Ей нравился ее собственный голос: с иголочки, прочный, но не грубый, интонационно гибкий, вовсе не жесткий, пропускающий иногда легкий привкус металла, но в целом – какой-то непререкаемый, голос последней инстанции, и именно это последняя особенность приводила Алю в состояние легкого, незаметного для окружающих лихорадочного возбуждения. Сами же явления жизни, пропущенные через этот голос, то вдруг теряли мелочность и необязательность слухов, обретая солидность постулатов, то поражали вселенским масштабом, освобожденные от своей необязательности и провинциальности. И слова радиодевиза «Мы делаем новости» оборачивались своей аллегорической, но наиболее главной и настоящей стороной.

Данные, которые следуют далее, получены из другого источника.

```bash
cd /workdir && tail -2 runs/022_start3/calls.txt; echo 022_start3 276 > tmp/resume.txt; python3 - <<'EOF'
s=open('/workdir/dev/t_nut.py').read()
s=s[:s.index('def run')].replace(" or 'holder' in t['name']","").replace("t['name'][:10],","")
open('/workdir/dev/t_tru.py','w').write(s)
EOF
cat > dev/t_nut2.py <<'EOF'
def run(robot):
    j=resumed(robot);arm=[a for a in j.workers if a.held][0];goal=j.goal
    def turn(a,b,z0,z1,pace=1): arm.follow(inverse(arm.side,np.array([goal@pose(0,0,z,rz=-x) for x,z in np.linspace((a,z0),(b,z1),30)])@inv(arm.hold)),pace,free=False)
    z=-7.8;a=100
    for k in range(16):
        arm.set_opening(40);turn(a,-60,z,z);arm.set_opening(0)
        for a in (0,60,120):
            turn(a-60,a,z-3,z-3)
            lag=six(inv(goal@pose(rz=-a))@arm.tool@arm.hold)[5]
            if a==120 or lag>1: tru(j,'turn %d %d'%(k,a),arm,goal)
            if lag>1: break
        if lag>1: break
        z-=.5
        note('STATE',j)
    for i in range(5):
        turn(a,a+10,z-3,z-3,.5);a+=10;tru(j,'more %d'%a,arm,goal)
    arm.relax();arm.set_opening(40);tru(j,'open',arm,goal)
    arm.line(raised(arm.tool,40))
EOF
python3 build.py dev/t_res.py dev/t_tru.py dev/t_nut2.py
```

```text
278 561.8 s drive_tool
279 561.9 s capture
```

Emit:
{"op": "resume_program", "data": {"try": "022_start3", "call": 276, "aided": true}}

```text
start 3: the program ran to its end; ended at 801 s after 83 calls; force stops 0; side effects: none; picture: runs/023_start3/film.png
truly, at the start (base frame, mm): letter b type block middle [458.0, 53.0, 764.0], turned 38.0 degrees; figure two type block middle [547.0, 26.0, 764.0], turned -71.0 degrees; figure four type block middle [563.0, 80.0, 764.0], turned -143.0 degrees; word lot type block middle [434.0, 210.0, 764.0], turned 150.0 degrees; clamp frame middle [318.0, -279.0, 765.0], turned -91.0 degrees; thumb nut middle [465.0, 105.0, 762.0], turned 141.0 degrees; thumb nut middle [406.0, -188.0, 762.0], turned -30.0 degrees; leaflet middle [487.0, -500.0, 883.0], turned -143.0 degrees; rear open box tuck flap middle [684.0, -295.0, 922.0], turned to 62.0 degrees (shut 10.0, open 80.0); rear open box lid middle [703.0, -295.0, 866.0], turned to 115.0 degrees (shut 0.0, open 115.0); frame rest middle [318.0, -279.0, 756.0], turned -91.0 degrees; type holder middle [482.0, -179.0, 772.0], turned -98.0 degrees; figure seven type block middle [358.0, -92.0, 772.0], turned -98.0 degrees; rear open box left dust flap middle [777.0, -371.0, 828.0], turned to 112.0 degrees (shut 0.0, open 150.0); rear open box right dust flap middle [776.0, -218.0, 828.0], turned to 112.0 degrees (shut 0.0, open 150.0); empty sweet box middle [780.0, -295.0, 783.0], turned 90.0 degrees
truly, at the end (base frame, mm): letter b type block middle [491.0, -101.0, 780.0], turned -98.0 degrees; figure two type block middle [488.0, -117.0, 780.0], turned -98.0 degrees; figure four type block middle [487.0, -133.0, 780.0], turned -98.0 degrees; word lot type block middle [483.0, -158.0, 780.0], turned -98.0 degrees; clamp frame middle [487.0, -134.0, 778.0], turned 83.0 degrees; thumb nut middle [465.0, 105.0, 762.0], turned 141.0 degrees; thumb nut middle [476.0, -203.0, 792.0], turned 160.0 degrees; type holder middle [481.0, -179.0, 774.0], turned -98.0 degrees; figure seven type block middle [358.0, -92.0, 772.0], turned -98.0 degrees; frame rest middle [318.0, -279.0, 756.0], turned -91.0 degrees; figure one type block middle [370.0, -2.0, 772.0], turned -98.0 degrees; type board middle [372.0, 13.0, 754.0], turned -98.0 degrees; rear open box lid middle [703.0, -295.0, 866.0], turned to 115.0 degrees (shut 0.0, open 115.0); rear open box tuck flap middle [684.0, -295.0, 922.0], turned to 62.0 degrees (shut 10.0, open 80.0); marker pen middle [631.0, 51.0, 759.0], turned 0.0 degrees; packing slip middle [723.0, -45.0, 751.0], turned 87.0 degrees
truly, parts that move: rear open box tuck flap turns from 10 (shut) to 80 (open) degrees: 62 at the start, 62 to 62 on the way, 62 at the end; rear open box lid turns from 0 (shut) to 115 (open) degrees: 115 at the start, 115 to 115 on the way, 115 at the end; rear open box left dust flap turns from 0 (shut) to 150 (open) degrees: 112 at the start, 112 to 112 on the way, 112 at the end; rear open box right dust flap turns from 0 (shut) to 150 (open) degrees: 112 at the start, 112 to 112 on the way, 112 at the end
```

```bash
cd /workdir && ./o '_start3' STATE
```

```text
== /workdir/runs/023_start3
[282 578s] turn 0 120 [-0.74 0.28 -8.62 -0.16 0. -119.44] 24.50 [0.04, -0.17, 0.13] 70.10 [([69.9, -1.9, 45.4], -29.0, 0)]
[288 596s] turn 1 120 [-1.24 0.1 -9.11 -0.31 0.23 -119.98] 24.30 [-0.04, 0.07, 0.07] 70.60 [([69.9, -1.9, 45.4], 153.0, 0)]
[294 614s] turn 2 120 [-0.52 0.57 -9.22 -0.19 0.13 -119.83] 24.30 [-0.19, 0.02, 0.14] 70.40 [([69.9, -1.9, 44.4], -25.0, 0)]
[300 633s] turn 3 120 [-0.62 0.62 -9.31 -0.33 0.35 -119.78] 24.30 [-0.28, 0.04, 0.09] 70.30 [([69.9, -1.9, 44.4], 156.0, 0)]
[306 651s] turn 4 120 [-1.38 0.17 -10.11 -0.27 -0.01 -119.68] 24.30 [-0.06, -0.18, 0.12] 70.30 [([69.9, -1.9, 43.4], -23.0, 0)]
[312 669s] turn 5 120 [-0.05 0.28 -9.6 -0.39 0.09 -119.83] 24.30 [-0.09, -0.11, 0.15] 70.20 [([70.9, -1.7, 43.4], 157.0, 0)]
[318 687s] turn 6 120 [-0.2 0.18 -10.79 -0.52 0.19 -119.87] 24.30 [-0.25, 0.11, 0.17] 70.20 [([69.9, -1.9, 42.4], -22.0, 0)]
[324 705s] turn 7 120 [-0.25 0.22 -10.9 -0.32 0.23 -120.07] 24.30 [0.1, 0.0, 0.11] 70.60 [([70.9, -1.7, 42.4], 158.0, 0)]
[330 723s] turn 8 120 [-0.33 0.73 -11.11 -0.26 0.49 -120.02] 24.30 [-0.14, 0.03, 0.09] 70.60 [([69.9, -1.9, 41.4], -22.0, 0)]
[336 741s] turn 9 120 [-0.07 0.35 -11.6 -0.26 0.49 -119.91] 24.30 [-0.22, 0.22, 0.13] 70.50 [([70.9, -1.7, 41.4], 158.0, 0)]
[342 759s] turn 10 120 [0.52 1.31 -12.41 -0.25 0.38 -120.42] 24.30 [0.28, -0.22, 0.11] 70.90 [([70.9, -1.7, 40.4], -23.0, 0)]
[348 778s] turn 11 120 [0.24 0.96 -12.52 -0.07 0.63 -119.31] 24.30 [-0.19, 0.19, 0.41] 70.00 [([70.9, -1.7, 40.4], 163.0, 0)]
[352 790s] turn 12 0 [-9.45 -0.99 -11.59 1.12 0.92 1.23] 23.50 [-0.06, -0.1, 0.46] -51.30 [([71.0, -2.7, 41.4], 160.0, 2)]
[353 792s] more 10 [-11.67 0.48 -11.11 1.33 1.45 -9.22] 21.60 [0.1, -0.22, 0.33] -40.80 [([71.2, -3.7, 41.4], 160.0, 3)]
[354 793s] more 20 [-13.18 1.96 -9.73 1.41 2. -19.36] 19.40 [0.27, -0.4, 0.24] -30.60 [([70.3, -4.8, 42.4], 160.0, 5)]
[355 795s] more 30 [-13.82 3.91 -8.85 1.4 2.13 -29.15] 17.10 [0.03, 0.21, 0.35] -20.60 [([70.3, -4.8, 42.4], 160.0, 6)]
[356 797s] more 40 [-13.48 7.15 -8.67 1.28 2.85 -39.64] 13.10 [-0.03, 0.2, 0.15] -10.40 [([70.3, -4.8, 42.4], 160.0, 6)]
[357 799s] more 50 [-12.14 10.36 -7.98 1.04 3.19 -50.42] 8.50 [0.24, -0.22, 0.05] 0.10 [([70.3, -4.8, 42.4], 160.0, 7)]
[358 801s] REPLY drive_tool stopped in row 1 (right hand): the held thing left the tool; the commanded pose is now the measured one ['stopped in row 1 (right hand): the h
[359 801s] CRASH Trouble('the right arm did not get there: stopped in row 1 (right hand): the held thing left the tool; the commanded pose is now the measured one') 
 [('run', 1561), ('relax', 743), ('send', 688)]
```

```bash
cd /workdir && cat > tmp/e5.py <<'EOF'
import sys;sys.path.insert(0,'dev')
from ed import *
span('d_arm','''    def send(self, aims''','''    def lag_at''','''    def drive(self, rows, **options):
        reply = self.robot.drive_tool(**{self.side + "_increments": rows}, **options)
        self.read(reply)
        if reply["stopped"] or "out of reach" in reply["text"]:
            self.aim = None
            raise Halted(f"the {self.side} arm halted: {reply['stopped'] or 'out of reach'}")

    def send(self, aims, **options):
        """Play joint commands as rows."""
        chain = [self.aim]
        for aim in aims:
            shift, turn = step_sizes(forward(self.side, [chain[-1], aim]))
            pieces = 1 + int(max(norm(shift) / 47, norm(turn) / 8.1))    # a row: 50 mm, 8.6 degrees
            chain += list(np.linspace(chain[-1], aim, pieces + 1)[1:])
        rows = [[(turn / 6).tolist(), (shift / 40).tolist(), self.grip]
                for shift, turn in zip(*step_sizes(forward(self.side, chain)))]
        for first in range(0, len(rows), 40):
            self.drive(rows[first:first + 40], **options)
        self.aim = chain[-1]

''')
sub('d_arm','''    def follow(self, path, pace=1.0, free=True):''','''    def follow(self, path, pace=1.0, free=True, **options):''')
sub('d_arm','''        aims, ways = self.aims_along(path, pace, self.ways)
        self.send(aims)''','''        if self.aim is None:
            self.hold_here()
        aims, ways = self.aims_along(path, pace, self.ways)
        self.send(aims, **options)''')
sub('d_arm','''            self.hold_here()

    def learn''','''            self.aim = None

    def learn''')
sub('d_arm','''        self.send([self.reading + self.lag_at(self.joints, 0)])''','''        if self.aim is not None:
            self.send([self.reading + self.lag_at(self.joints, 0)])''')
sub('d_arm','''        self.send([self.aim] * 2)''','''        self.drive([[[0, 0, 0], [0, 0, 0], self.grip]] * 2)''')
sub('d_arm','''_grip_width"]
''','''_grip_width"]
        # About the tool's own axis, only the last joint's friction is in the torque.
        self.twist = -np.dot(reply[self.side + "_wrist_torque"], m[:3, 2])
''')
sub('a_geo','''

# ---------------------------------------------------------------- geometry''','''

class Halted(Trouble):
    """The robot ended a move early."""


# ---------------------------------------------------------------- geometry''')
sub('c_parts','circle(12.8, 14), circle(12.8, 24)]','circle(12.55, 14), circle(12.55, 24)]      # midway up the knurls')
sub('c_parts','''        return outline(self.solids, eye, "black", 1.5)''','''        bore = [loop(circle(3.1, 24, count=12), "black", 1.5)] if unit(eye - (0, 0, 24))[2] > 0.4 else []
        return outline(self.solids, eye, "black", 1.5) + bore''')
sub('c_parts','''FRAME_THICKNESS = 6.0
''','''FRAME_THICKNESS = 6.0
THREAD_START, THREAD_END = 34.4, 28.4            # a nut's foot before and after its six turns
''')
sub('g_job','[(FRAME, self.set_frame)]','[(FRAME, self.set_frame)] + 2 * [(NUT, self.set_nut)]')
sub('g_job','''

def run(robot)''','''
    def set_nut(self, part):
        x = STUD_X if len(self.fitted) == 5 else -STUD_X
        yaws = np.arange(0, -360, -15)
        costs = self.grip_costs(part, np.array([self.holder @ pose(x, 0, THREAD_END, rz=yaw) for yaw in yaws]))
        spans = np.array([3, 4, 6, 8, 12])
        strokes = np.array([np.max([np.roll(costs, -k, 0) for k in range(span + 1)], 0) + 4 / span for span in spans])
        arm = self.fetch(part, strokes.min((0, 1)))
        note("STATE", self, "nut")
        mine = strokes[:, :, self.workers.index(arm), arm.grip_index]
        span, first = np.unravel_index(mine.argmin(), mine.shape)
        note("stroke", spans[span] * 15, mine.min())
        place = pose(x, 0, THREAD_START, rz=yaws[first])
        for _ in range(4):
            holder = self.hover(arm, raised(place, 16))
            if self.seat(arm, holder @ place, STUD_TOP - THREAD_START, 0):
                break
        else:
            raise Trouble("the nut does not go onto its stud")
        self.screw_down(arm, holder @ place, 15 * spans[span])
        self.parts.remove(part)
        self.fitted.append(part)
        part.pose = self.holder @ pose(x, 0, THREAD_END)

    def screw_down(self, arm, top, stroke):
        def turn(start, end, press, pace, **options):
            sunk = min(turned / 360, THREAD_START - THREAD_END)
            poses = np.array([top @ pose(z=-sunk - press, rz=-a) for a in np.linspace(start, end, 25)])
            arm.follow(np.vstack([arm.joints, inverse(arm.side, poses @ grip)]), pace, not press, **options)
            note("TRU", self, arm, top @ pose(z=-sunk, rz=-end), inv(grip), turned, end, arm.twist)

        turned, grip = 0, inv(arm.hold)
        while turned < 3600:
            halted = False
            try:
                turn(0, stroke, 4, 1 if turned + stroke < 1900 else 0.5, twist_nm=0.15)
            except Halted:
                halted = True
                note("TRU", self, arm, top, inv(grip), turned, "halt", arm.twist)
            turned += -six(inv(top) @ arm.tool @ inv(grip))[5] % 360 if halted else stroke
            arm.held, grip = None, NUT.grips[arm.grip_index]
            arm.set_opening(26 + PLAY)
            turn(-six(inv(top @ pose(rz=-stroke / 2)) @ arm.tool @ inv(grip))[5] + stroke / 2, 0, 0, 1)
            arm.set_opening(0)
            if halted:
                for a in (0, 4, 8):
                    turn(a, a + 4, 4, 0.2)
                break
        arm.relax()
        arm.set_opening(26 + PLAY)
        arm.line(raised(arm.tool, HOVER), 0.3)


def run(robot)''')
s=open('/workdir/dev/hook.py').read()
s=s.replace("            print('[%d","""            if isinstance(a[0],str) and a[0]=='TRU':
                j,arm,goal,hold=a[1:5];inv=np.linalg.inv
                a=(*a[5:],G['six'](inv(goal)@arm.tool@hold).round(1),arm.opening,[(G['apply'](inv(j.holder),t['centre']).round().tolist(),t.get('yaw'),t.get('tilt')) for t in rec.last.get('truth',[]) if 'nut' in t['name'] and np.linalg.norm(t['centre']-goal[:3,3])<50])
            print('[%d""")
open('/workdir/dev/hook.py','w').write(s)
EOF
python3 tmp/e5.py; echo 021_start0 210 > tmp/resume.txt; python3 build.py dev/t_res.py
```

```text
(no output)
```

Но когда она в гостях у подруги с экрана работающего телевизора мельком увидела его, новость о том, что «беглые» академики основали в Кавказских горах свое вольное нео-российское государство, перестала быть для нее просто новостью, как до того все несчастья, коллизии жизни, пожары, обрушения крыш бассейнов, взрывы в метро были для нее просто новостями, ее голосом, покрывающим Вселенную. Да и эти академики, быть может, проскользнули бы мимо ее внимания, если б не увидела она среди них этого человека. Впрочем, академики сделались вдруг настойчивой новостью, о них твердили строчки ленты, ими оброс Интернет, как они своими косматыми бородами, и отказать им в этом праве становилось все сложнее, а после сюжета по первому каналу и просто неприлично.

И когда вечерний выпуск новостей того дня она, на свой страх и риск, не побоявшись ничего, закончила сообщением об академиках, то постаралась вложить в свой голос какие-то неформальные нотки не только под влиянием характера этого сюжета, но и в желании прорваться сквозь эфир к маленькому транзистору эпохи застоя, которого, она была уверена, не могло не быть у академиков, и донести свой голос до его слушателей.

сентябрь 1918

Hочевали тогда в станице Рождественской, в двадцати верстах на север от Ставрополя. Части перепутались. Вместе с первым батальоном Партизанского полка в станице ночевал какой-то обоз дроздовцев и рота корниловцев. В хате, куда набилось человек пятнадцать, стоял тяжелый душный смрад, вонь нездоровой утробы, и он, Hиколай, решил устроиться на улице. Hочь была тепла и озарена луной, теплились в свете ее звезды. Он улегся прямо на землю, подняв воротник шинели и оперев голову о колесо обозной подводы. Запах дегтя, источаемого ступицей, мешался с увядающим ароматом осенней степи. Так он долго лежал, намотав ремень винтовки на правое запястье, а ладонью другой руки прикрыв патронташ.

Звезды то ли стояли неподвижно, то ли текли куда-то в бесконечность. Справа стояла санитарная двуколка. В ней, свесив ноги в громадных сапогах, сидела ротная сестра Надя Коростелева, которую почему-то все звали Надин, а перед ней в почтительной позе стоял ротмистр Дринь. Надин была без косынки, на обнаженной шее ее лежал голубоватый лунный свет.

Время от времени ротмистр наклонял голову и целовал это лунное пятно на шее Hадин и при этом зачем-то снимал фуражку, и это было самое удивительное: когда ротмистр склонялся для очередного поцелуя, держа фуражку на отлете, обнажалась его плешь, и лунный свет прилипал к ней, а когда он отрывался от светлого горлышка шеи, опять зачем-то надевал свою фуражку, и шея снова белела в темноте.